Donovan singles chronology
| "You're Gonna Need Somebody on Your Bond" (1965) | "To Try for the Sun" (1966) | "Josie" (1966) |

= To Try for the Sun =

"To Try for the Sun" is a song written and recorded by Scottish singer-songwriter Donovan. The "To Try for the Sun" single was backed with "Turquoise" and released in the United States in January 1966 through Hickory Records (Hickory 45–1402).

In the midst of Donovan's contractual dispute between Pye Records and Epic Records, Donovan lost creative control over Pye releases in the United States.
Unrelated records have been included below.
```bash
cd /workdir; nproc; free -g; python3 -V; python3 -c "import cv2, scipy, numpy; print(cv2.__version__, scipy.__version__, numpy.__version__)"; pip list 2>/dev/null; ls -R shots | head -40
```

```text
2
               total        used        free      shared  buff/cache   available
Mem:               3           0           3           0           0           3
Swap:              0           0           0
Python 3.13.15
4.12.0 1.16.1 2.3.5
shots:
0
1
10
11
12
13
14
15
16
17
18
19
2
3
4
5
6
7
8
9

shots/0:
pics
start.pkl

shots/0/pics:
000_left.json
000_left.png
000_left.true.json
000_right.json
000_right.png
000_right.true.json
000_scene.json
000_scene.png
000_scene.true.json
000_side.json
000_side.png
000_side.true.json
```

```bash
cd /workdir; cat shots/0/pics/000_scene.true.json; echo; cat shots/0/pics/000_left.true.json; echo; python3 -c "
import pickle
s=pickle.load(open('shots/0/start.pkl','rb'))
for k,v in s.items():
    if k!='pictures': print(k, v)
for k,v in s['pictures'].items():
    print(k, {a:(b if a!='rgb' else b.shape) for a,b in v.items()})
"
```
Donovan's Pye Records distributor Hickory Records decided against releasing Donovan's fourth single "Turquoise" and instead released the previously released album track "You're Gonna Need Somebody on Your Bond". Record World reviewed the single, calling it a "rebellious folk tune about youthful spirit" and "a pretty ballad from the English poetaster." The song became the first Donovan single to fail to chart in the United States.

The song is about his early days in Hatfield, Hertfordshire, with his friend Gypsy Dave.

By early 1966, it was becoming clear that Epic Records maintained control of all new Donovan releases in the United States. Hickory Records retained the right to release any of Donovan's Pye Records recordings and would subsequently release singles and albums in competition with the Epic Records catalog. Before the appearance of any new Epic Records material, however, Hickory Records released "To Try for the Sun". The song had previously appeared on Fairytale and even when backed with the unreleased British single "Turquoise", the song failed to chart.

==Covers==
- A 1967 cover by The Kingston Trio appears on The Lost 1967 Album: Rarities Vol. 1.
- A 1967 cover by The Leaves appears on All The Good That's Happening.
- A 2006 cover by Lindsey Buckingham appears on Under the Skin.